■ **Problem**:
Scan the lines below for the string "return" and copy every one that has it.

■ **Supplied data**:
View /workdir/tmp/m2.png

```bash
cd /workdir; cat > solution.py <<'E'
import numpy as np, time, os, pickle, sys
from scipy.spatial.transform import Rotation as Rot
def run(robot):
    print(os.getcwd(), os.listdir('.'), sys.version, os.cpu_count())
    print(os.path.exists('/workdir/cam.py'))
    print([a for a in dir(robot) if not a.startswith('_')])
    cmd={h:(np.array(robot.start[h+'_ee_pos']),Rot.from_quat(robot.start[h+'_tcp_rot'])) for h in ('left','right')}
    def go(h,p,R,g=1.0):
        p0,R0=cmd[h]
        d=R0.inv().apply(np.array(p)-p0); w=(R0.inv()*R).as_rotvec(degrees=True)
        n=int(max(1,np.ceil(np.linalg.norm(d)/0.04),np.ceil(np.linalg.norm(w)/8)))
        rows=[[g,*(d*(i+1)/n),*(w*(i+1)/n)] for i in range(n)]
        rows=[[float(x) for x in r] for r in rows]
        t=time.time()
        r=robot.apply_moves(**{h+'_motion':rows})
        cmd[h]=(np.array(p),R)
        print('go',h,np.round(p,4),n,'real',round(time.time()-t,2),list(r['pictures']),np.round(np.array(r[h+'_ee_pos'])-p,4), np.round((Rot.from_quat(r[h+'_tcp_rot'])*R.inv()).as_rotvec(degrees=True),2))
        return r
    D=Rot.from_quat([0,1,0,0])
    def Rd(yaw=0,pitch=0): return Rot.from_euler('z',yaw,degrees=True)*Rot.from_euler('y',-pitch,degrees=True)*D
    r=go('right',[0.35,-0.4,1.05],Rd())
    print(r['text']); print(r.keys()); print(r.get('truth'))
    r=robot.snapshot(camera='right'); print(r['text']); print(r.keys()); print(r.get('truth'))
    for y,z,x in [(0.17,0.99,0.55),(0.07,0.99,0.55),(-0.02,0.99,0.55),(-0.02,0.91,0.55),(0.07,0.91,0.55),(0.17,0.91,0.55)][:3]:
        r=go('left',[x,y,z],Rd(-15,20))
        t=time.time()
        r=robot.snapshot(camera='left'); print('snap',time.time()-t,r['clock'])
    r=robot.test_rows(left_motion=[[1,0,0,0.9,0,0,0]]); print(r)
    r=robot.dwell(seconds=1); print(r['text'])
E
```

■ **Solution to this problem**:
        return r
    def Rd(yaw=0,pitch=0): return Rot.from_euler('z',yaw,degrees=True)*Rot.from_euler('y',-pitch,degrees=True)*D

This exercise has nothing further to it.